How this skill works

It processes webhooks optimistically for low-latency updates, while running reconciliation flows to detect and fix divergence. Scheduled reconciliation compares local records to the external API and updates local state where necessary. On-demand and event-replay patterns let support or incident responders resync specific users or replay missed events. Idempotency and event recording prevent double-processing.

When to use it

  • Webhooks fail, are duplicated, delivered out-of-order, or missed
  • Users report incorrect subscription or billing state
  • After incidents or deployments to ensure consistency
  • Regular audits for high-value data like subscriptions and payments
  • When dashboard or monitoring shows pending or failed webhooks

Best practices

  • Treat external services as the source of truth; do not trust local state alone
  • Record external event IDs and check idempotency before processing
  • Schedule reconciliation by data value: hourly for payments, daily for profiles, weekly for analytics
  • Paginate and rate-limit API calls; alert if reconciliation error rates or drift exceed thresholds
  • Log before/after values for any drift and create alerts for significant mismatches

Example use cases

  • Hourly cron that lists Stripe subscriptions and repairs users whose subscriptionStatus diverges
  • Support-triggered on-demand reconciliation for a single user who reports a billing mismatch
  • Replay events from Stripe since a given timestamp to process missed webhook events safely
  • Idempotent webhook handler that stores event IDs, skips duplicates, and processes only new events
  • Diagnostic query that finds users with stale sync timestamps or subscriptions without external IDs

FAQ

How often should I run scheduled reconciliation?
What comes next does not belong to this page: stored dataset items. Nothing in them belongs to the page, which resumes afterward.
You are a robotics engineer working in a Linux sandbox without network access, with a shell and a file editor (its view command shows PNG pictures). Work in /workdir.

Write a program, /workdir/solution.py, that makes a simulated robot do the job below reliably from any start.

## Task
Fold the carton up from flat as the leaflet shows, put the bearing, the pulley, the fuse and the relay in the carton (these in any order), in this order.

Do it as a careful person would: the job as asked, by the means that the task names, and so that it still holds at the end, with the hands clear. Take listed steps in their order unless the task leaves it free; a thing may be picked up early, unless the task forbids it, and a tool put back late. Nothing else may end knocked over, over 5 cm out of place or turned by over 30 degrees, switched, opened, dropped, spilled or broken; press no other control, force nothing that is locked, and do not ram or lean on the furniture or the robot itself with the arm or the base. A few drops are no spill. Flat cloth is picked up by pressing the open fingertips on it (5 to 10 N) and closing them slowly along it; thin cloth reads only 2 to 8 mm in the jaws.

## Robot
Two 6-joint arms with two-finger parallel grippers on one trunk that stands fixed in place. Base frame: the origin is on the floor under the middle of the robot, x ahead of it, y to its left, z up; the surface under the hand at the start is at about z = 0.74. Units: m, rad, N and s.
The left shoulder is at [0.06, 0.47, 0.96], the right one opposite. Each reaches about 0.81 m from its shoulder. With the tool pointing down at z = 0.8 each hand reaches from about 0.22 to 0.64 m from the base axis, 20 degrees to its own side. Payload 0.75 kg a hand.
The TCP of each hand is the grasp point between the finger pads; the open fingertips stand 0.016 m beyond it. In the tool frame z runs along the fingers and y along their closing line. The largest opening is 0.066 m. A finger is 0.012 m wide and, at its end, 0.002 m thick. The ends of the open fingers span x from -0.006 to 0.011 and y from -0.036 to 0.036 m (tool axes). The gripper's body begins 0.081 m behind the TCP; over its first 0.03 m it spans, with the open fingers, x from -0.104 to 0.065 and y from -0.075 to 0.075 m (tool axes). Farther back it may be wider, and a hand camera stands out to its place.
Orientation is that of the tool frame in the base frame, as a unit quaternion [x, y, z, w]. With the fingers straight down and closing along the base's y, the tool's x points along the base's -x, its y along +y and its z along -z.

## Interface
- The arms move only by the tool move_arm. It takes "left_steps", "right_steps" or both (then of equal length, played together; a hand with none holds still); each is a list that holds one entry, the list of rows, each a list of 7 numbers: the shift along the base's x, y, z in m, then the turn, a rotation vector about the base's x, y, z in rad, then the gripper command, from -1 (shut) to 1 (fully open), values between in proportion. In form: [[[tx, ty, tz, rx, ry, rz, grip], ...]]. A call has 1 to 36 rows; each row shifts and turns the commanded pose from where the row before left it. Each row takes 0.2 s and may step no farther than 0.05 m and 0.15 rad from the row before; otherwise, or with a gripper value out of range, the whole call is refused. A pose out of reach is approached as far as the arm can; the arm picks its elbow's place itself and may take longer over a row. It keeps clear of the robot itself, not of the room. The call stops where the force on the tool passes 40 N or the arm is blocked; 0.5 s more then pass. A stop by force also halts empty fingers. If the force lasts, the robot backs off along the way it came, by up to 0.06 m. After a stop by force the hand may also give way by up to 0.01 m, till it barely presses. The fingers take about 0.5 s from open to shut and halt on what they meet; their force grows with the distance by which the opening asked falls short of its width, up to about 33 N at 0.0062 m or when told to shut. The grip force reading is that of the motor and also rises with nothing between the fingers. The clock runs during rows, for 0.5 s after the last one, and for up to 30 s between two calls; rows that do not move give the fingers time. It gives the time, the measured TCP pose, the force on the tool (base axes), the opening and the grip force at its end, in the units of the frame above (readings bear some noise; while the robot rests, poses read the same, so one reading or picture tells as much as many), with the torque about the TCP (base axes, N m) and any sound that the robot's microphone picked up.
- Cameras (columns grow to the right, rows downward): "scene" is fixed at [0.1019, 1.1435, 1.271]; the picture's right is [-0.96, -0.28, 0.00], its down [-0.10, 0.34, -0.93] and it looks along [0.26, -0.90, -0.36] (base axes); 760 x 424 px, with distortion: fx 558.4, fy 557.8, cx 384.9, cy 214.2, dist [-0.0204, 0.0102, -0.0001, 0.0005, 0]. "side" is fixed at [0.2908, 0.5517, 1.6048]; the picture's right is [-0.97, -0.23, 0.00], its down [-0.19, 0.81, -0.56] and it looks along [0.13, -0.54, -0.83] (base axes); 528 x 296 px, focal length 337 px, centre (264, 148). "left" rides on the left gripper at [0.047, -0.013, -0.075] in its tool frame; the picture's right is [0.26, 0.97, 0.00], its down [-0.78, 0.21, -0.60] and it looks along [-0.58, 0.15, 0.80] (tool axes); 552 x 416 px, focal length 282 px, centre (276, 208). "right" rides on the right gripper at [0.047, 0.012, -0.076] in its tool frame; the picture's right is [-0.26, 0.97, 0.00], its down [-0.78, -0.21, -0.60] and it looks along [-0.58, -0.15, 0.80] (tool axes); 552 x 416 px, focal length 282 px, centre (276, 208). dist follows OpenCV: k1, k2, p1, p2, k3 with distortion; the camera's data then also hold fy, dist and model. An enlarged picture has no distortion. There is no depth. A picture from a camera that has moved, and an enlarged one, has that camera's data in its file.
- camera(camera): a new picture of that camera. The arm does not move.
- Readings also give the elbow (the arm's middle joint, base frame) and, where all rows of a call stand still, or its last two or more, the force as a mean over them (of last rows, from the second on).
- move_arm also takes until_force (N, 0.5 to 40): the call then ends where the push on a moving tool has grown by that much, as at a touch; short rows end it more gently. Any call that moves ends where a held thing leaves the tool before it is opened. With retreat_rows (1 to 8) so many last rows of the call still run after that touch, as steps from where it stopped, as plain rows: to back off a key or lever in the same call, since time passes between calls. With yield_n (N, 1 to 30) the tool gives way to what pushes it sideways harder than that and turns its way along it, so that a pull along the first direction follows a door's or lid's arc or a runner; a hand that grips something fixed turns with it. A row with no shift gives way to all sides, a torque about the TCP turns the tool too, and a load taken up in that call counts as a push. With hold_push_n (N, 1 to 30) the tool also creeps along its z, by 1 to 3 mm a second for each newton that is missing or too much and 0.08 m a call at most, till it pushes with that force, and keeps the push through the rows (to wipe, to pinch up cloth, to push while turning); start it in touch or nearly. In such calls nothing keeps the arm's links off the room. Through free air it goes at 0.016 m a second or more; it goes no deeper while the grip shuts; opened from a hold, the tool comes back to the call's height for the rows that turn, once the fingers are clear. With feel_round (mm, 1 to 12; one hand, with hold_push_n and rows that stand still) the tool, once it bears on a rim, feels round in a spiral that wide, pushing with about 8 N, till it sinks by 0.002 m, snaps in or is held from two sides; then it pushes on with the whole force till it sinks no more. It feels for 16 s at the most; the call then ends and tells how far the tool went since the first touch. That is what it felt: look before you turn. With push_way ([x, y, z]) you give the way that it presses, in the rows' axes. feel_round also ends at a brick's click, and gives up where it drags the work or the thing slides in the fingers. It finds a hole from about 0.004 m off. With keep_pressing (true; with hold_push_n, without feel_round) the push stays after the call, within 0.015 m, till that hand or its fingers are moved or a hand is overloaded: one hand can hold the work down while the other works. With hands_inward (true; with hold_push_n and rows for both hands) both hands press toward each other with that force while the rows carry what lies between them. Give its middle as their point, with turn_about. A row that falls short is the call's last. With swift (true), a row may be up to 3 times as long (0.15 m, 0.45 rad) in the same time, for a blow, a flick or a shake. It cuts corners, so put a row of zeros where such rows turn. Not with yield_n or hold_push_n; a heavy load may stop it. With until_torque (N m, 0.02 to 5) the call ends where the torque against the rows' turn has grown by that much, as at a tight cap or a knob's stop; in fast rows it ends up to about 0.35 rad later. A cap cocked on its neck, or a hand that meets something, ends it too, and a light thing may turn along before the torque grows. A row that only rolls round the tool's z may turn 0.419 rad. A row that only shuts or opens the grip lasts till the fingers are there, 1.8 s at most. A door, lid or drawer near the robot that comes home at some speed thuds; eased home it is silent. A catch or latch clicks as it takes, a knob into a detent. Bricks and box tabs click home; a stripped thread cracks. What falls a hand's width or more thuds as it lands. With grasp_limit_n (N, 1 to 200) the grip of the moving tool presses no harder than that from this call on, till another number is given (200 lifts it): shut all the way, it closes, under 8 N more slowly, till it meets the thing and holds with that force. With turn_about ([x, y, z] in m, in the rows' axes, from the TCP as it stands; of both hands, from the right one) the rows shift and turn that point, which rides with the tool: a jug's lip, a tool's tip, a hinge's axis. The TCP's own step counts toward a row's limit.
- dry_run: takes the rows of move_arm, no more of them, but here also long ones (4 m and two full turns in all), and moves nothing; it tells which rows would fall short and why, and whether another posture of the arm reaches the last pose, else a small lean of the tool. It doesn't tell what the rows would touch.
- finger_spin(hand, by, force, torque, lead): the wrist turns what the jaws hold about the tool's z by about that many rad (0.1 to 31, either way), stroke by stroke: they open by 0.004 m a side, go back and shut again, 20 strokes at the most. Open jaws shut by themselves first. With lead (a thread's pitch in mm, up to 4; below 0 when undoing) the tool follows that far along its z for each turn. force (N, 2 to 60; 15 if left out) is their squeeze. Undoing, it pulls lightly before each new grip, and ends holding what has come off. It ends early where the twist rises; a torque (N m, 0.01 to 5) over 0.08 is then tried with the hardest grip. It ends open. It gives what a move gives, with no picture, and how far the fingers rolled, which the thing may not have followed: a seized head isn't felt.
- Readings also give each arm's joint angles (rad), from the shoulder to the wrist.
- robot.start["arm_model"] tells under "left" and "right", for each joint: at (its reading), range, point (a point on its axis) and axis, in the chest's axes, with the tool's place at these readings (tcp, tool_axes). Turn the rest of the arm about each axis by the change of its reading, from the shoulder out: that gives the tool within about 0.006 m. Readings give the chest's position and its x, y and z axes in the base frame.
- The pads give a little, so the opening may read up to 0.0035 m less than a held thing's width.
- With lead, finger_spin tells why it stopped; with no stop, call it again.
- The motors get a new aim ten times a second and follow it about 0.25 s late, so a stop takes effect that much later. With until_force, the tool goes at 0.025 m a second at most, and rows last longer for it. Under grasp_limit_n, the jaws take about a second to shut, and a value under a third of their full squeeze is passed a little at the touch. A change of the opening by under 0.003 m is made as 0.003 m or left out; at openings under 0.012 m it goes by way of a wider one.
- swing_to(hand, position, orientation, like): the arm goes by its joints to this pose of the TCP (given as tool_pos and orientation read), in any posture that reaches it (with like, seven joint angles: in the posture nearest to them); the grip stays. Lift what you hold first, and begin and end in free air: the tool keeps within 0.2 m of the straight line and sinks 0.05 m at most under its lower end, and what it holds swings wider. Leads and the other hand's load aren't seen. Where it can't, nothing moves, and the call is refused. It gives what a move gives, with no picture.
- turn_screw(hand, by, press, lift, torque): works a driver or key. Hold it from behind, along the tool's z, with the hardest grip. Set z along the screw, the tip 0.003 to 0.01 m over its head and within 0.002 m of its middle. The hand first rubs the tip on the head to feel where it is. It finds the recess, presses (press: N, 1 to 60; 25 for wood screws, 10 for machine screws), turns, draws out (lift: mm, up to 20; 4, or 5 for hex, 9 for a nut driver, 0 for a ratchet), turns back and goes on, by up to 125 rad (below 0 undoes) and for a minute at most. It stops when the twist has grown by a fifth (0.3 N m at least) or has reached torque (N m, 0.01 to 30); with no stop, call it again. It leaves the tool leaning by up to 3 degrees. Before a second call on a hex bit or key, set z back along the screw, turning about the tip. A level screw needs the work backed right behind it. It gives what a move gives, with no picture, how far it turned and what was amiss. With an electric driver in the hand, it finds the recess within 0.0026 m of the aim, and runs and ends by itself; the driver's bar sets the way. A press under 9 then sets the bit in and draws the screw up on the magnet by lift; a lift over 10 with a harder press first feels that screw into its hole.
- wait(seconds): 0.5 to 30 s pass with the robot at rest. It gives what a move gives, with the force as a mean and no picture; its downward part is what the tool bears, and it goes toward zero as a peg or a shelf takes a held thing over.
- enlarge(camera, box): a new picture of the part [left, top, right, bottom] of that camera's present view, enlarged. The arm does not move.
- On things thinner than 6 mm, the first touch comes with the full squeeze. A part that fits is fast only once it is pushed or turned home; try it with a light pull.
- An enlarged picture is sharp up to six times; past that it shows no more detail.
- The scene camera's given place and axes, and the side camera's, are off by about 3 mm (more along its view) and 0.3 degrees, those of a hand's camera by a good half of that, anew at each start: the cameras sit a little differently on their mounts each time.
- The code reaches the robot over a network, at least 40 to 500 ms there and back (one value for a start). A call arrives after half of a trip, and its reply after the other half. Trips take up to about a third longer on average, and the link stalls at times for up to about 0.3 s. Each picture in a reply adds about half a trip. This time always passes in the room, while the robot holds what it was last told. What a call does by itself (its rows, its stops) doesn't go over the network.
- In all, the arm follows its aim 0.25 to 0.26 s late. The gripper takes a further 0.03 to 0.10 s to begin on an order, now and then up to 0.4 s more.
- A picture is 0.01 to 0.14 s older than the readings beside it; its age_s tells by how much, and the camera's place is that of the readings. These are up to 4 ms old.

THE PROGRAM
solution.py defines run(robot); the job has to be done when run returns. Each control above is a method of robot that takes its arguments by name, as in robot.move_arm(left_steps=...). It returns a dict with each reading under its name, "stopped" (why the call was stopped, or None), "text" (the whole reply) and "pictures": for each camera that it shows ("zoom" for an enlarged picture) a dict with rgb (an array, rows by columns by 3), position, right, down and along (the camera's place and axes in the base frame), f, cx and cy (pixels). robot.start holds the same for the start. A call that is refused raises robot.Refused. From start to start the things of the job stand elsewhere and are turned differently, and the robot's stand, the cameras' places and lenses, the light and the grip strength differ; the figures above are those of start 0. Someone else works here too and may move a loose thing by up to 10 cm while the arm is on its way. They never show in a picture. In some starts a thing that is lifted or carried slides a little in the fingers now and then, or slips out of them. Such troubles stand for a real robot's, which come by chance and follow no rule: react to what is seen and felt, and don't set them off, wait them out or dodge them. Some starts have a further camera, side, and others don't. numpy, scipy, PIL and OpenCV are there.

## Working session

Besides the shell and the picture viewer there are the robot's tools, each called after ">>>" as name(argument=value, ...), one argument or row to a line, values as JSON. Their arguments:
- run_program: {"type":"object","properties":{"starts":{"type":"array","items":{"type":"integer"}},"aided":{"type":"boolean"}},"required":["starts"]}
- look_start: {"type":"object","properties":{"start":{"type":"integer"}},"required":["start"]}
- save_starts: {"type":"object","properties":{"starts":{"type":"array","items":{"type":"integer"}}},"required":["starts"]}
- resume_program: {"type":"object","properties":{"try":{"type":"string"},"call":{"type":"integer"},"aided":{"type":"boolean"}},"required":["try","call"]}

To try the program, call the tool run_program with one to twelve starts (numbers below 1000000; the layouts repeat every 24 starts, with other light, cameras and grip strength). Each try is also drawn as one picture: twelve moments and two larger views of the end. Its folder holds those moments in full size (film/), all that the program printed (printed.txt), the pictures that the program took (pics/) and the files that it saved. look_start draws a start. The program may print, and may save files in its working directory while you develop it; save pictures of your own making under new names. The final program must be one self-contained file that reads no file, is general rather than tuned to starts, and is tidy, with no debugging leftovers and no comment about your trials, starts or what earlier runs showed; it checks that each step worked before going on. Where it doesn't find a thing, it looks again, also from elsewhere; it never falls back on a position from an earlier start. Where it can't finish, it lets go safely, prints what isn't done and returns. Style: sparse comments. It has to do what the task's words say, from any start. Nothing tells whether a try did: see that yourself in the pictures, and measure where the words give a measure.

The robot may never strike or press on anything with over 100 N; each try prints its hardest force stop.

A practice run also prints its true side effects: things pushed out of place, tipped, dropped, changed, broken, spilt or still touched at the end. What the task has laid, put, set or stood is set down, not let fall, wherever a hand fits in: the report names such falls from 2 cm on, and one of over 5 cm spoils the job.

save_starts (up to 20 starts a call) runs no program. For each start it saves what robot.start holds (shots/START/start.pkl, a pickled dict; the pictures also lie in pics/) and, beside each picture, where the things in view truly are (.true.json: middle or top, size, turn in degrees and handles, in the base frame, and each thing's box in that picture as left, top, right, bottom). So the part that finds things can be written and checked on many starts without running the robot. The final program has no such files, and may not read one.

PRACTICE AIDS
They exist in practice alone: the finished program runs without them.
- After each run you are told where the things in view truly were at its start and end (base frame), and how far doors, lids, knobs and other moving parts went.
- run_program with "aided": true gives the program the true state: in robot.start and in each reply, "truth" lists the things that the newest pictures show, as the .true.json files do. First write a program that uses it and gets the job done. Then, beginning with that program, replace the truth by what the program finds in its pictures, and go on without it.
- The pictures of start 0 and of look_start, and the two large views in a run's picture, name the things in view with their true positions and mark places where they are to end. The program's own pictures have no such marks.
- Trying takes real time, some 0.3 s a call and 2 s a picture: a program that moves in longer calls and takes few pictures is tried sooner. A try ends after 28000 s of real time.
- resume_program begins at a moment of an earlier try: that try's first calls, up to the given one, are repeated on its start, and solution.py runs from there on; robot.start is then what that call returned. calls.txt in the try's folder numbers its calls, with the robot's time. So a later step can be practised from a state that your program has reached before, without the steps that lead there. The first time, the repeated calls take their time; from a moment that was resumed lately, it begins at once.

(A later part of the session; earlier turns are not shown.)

Run hourly for high-value transactional data (subscriptions/payments), daily for user profile data, and weekly for noncritical historical or analytics data.

How do I avoid hitting API rate limits during reconciliation?

Page through results, batch work, add backoff and rate limiting, and limit concurrent reconciliation jobs. Prioritize users with recent activity or suspected drift.

What if reconciliation finds conflicting states that require human review?

Log the discrepancy, surface it to a support queue, and optionally mark the record for manual review instead of auto-fixing when uncertainty exists.